US Coast Guard Rescues 2 Survivors After Plane Crashes Off Alaska

Lorenz Duchamps
By Lorenz Duchamps
July 7, 2022USshare
US Coast Guard Rescues 2 Survivors After Plane Crashes Off Alaska
U.S. Coast Guard crew members in a MH 65 Dolphin helicopter participate in a training exercise on June 9, 2022. (Joe Raedle/Getty Images)

The U.S. Coast Guard rescued two people in Alaska after their plane crashed this week off Montague Island, the maritime search and rescue agency announced.

Watchstanders of the USCG Sector Anchorage received a report on July 5 at about 4:15 p.m. from a friend of the pilot that a P-18 Super Cub aircraft with two people aboard crashed just above the high tide line near Montague Island in the Gulf of Alaska.

The USCG deployed an MH-65 Dolphin helicopter crew from the Kodiak air station in Alaska and arrived at the scene just after 6:45 p.m., officials said.

Upon arrival, first responders found the two survivors and transported them to Cordova for treatment. The duo is reportedly in stable condition and no major injuries were announced.

“The quick response by the aircrew in Cordova helped these two get the help they needed,” Katie Brown, the command duty officer of the Anchorage station, said in a statement.

“It’s incredible these two people made it out okay, and the fact that they had communication equipment readily available really aided in our response time,” she added.

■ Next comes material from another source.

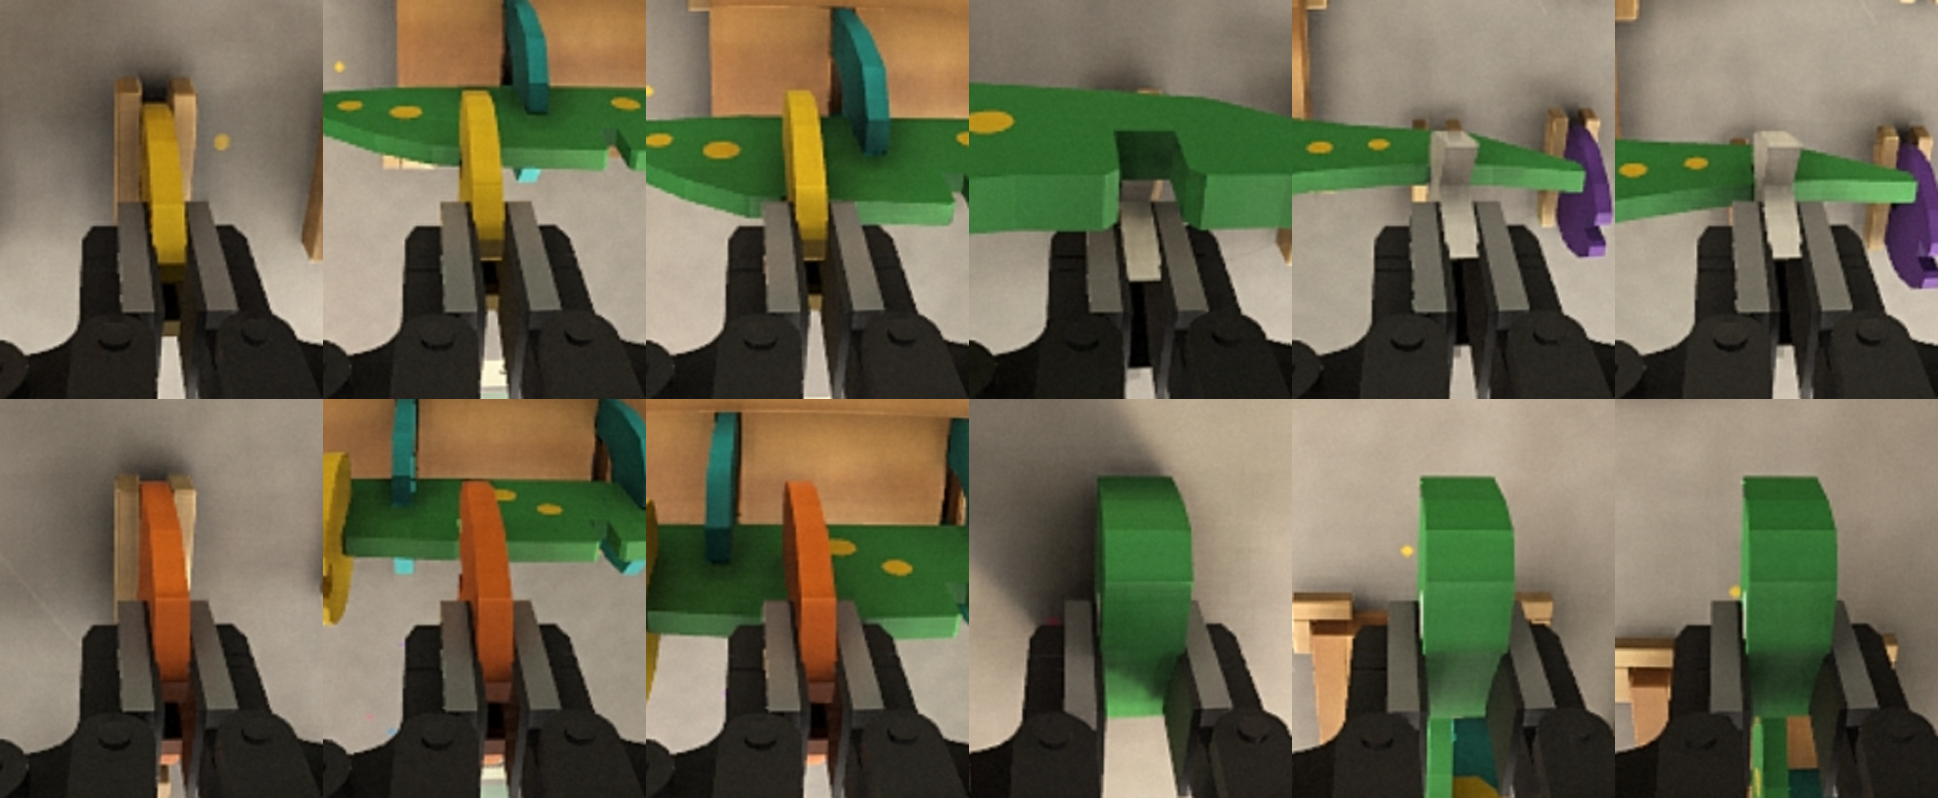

The USCG said the two survivors communicated with the satellite communication device InReach, a two-way satellite communicator that works where cell phones don’t by using the Iridium satellite network.

The cause of the crash is under investigation.

NTD Photo
The P-18 Super Cub aircraft that crashed on the shore of Alaska’s Montague Island on July 5, 2022. (Courtesy of U.S. Coast Guard)

Meanwhile, the USCG announced this week that four people were medically evacuated, or rescued, during two separate incidents in Alaska last week, officials said in a statement.

Watchstanders at a command center in Juneau received a request for assistance on July 2 from Pacific Producer, a 167-foot fishing vessel. The ship’s crew stated that a female crewmember reportedly experienced sepsis-like symptoms.

In a second incident, which happened on July 4, watchstanders received a report from a commercial fishing vessel that was taking on water in the vicinity of Lisianski Strait and Porcupine Rock—located about 30 miles south of Glacier Bay National Park.

The Urgent Marine Information Broadcast (UMIB) issued a distress signal that led to the deployment of an MH-60 Jayhawk helicopter to assist the fishermen.

Two good Samaritan vessels—Cirus and Lucky Strike—also helped the UMIB’s call. The USCG and good Samaritan’s jointly rescued all three passengers, who were then transferred to Sitka for medical care.

The fishing vessel—Miss Amy—was unable to keep up with the water flow rate and sank in approximately 150 feet of water 5 miles offshore.

“We’re especially grateful to good Samaritan vessels Cirus and Lucky Strike, which responded to our broadcast for help and rescued the survivors who went into the water after their vessel sank,” said Petty Officer, a 2nd class watchstander at the Juneau command center. “Their quick response saved three lives.”